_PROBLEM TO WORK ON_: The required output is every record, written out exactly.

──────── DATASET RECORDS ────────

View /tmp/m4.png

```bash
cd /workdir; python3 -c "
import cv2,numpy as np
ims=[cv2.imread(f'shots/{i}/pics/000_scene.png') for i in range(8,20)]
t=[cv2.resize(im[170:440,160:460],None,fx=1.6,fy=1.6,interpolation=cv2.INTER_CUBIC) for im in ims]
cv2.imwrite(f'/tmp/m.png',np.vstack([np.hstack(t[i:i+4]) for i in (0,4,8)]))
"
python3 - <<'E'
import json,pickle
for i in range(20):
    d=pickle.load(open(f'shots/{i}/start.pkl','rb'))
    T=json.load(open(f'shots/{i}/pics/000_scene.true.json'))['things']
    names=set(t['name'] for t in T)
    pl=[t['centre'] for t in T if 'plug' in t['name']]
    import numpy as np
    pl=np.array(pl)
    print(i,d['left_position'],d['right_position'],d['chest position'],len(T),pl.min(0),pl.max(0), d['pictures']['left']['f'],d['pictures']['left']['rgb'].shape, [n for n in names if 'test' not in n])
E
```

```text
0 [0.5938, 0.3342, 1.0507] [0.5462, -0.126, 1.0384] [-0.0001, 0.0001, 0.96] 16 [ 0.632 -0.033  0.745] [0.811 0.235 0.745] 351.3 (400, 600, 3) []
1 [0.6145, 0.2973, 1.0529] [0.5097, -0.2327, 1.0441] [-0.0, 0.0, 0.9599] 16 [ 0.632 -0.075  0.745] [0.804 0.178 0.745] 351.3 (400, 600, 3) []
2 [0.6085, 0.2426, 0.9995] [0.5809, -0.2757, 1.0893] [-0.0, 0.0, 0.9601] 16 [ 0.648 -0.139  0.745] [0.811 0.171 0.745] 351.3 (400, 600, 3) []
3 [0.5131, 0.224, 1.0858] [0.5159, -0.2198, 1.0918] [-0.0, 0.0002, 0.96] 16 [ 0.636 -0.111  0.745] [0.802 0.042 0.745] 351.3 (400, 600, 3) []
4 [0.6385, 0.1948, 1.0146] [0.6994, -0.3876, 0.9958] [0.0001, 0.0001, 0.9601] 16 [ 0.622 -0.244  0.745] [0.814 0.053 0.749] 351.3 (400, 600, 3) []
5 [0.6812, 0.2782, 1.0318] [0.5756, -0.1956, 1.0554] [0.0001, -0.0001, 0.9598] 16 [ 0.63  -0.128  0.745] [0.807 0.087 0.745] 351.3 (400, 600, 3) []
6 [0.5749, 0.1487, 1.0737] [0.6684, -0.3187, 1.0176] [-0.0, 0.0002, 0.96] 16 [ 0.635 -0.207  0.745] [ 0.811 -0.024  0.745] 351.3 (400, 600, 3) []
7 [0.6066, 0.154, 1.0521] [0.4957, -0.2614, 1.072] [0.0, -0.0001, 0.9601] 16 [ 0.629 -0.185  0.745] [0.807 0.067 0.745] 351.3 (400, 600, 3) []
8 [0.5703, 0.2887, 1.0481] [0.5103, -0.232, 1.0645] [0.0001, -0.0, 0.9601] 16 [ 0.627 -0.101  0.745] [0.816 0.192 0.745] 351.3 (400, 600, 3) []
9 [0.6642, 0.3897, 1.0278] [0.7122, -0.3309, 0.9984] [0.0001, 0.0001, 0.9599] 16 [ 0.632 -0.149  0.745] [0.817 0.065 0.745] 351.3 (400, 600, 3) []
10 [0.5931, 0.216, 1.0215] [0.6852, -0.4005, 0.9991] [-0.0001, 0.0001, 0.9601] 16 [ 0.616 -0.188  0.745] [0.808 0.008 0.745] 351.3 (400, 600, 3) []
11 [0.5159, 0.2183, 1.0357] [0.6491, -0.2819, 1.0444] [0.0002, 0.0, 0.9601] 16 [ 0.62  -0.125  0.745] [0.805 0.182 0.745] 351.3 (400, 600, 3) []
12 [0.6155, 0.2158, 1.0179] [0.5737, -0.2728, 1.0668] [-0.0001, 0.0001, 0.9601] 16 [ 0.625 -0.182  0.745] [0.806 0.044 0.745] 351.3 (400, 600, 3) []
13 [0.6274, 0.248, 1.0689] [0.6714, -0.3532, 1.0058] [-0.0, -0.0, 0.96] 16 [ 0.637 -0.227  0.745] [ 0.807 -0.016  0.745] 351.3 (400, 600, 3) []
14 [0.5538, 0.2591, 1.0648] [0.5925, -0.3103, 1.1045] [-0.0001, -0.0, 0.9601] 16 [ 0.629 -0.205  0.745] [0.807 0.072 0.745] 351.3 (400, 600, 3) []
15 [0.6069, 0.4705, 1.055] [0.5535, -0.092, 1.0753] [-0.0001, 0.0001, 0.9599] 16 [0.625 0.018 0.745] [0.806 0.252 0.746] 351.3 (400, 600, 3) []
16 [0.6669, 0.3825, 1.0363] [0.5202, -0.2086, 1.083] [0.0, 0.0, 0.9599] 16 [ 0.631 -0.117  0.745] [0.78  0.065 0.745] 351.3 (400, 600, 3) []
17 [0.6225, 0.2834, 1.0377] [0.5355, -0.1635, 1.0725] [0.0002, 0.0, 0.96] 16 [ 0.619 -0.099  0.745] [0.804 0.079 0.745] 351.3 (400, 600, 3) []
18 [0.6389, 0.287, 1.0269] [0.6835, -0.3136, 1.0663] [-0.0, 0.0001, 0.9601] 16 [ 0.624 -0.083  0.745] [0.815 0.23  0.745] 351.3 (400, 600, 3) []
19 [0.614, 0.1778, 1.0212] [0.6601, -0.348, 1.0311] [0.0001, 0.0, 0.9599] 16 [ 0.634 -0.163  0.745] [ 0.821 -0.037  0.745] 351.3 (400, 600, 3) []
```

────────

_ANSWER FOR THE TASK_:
View /tmp/m4.png

```bash
cd /workdir; python3 -c "
import cv2,numpy as np
ims=[cv2.imread(f'shots/{i}/pics/000_scene.png') for i in range(8,20)]
t=[cv2.resize(im[170:440,160:460],None,fx=1.6,fy=1.6,interpolation=cv2.INTER_CUBIC) for im in ims]
cv2.imwrite(f'/tmp/m.png',np.vstack([np.hstack(t[i:i+4]) for i in (0,4,8)]))
"
python3 - <<'E'
import json,pickle
for i in range(20):
    d=pickle.load(open(f'shots/{i}/start.pkl','rb'))
    T=json.load(open(f'shots/{i}/pics/000_scene.true.json'))['things']
    names=set(t['name'] for t in T)
    pl=[t['centre'] for t in T if 'plug' in t['name']]
    import numpy as np
    pl=np.array(pl)
    print(i,d['left_position'],d['right_position'],d['chest position'],len(T),pl.min(0),pl.max(0), d['pictures']['left']['f'],d['pictures']['left']['rgb'].shape, [n for n in names if 'test' not in n])
E
```

```text
0 [0.5938, 0.3342, 1.0507] [0.5462, -0.126, 1.0384] [-0.0001, 0.0001, 0.96] 16 [ 0.632 -0.033  0.745] [0.811 0.235 0.745] 351.3 (400, 600, 3) []
1 [0.6145, 0.2973, 1.0529] [0.5097, -0.2327, 1.0441] [-0.0, 0.0, 0.9599] 16 [ 0.632 -0.075  0.745] [0.804 0.178 0.745] 351.3 (400, 600, 3) []
2 [0.6085, 0.2426, 0.9995] [0.5809, -0.2757, 1.0893] [-0.0, 0.0, 0.9601] 16 [ 0.648 -0.139  0.745] [0.811 0.171 0.745] 351.3 (400, 600, 3) []
3 [0.5131, 0.224, 1.0858] [0.5159, -0.2198, 1.0918] [-0.0, 0.0002, 0.96] 16 [ 0.636 -0.111  0.745] [0.802 0.042 0.745] 351.3 (400, 600, 3) []
4 [0.6385, 0.1948, 1.0146] [0.6994, -0.3876, 0.9958] [0.0001, 0.0001, 0.9601] 16 [ 0.622 -0.244  0.745] [0.814 0.053 0.749] 351.3 (400, 600, 3) []
5 [0.6812, 0.2782, 1.0318] [0.5756, -0.1956, 1.0554] [0.0001, -0.0001, 0.9598] 16 [ 0.63  -0.128  0.745] [0.807 0.087 0.745] 351.3 (400, 600, 3) []
6 [0.5749, 0.1487, 1.0737] [0.6684, -0.3187, 1.0176] [-0.0, 0.0002, 0.96] 16 [ 0.635 -0.207  0.745] [ 0.811 -0.024  0.745] 351.3 (400, 600, 3) []
7 [0.6066, 0.154, 1.0521] [0.4957, -0.2614, 1.072] [0.0, -0.0001, 0.9601] 16 [ 0.629 -0.185  0.745] [0.807 0.067 0.745] 351.3 (400, 600, 3) []
8 [0.5703, 0.2887, 1.0481] [0.5103, -0.232, 1.0645] [0.0001, -0.0, 0.9601] 16 [ 0.627 -0.101  0.745] [0.816 0.192 0.745] 351.3 (400, 600, 3) []
9 [0.6642, 0.3897, 1.0278] [0.7122, -0.3309, 0.9984] [0.0001, 0.0001, 0.9599] 16 [ 0.632 -0.149  0.745] [0.817 0.065 0.745] 351.3 (400, 600, 3) []
10 [0.5931, 0.216, 1.0215] [0.6852, -0.4005, 0.9991] [-0.0001, 0.0001, 0.9601] 16 [ 0.616 -0.188  0.745] [0.808 0.008 0.745] 351.3 (400, 600, 3) []
11 [0.5159, 0.2183, 1.0357] [0.6491, -0.2819, 1.0444] [0.0002, 0.0, 0.9601] 16 [ 0.62  -0.125  0.745] [0.805 0.182 0.745] 351.3 (400, 600, 3) []
12 [0.6155, 0.2158, 1.0179] [0.5737, -0.2728, 1.0668] [-0.0001, 0.0001, 0.9601] 16 [ 0.625 -0.182  0.745] [0.806 0.044 0.745] 351.3 (400, 600, 3) []
13 [0.6274, 0.248, 1.0689] [0.6714, -0.3532, 1.0058] [-0.0, -0.0, 0.96] 16 [ 0.637 -0.227  0.745] [ 0.807 -0.016  0.745] 351.3 (400, 600, 3) []
14 [0.5538, 0.2591, 1.0648] [0.5925, -0.3103, 1.1045] [-0.0001, -0.0, 0.9601] 16 [ 0.629 -0.205  0.745] [0.807 0.072 0.745] 351.3 (400, 600, 3) []
15 [0.6069, 0.4705, 1.055] [0.5535, -0.092, 1.0753] [-0.0001, 0.0001, 0.9599] 16 [0.625 0.018 0.745] [0.806 0.252 0.746] 351.3 (400, 600, 3) []
16 [0.6669, 0.3825, 1.0363] [0.5202, -0.2086, 1.083] [0.0, 0.0, 0.9599] 16 [ 0.631 -0.117  0.745] [0.78  0.065 0.745] 351.3 (400, 600, 3) []
17 [0.6225, 0.2834, 1.0377] [0.5355, -0.1635, 1.0725] [0.0002, 0.0, 0.96] 16 [ 0.619 -0.099  0.745] [0.804 0.079 0.745] 351.3 (400, 600, 3) []
18 [0.6389, 0.287, 1.0269] [0.6835, -0.3136, 1.0663] [-0.0, 0.0001, 0.9601] 16 [ 0.624 -0.083  0.745] [0.815 0.23  0.745] 351.3 (400, 600, 3) []
19 [0.614, 0.1778, 1.0212] [0.6601, -0.348, 1.0311] [0.0001, 0.0, 0.9599] 16 [ 0.634 -0.163  0.745] [ 0.821 -0.037  0.745] 351.3 (400, 600, 3) []
```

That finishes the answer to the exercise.